Seguidores :D

martes, 16 de noviembre de 2010

Otoño (:

No sé discernir entre la fuerza de tu abrazo y un abrazo de los tuyos fuerte. Quedo encajada como folio en un sobre, y tu cara, el sello. El destino es el mismo que el de empezar en los ojos y finalizar estirando los dedos de los pies. Ahí sé lo que es tu cara: una estampa de un país al que no he puesto nombre.

No te sirve el dinero para comprarte corbatas que alegren tu cuello. Te sirve el cuello, y el dinero, para pagarte felicidad en días de pena. En sobremesas de contrabando. Para sacudir en la calle las hojas secas y crujir el asfalto. Para calibrar el sonido del aire al rozar 23 robles. Y 17 encinas.

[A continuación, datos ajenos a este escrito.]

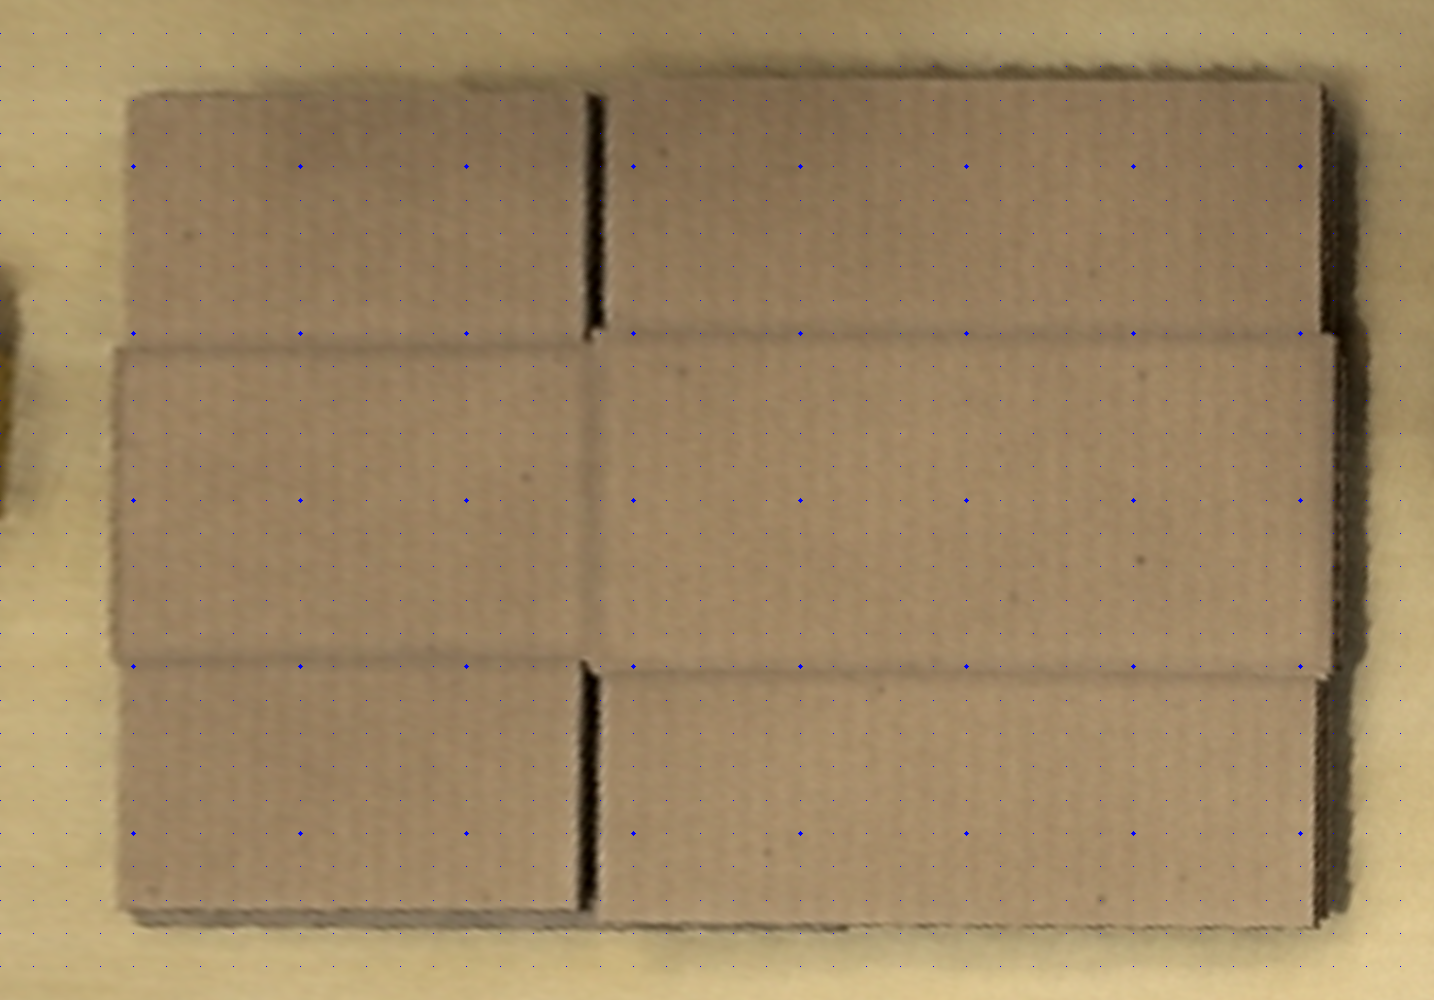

El niño que eres existe en el borde de tus uñas al que te asomas en arañazo de ombligo. Yo todavía no he crecido. Tú eres el niño.

Llévame al buzón.

Cierra la carta con la saliva de los besos que no diste a deshoras porque malditas las horas en que no te atreviste. Y mi cara, el sello. El siguiente paso es caer abatidos...los dos... batidos. Con una montaña de nata jugando a desprenderse de tus esquinas. Cuando no es nieve, sino nata. Dulce. Somos dos niños jugando con nata.

Porque hace frío. Porque va a comenzar el otoño. Y se caen las hojas.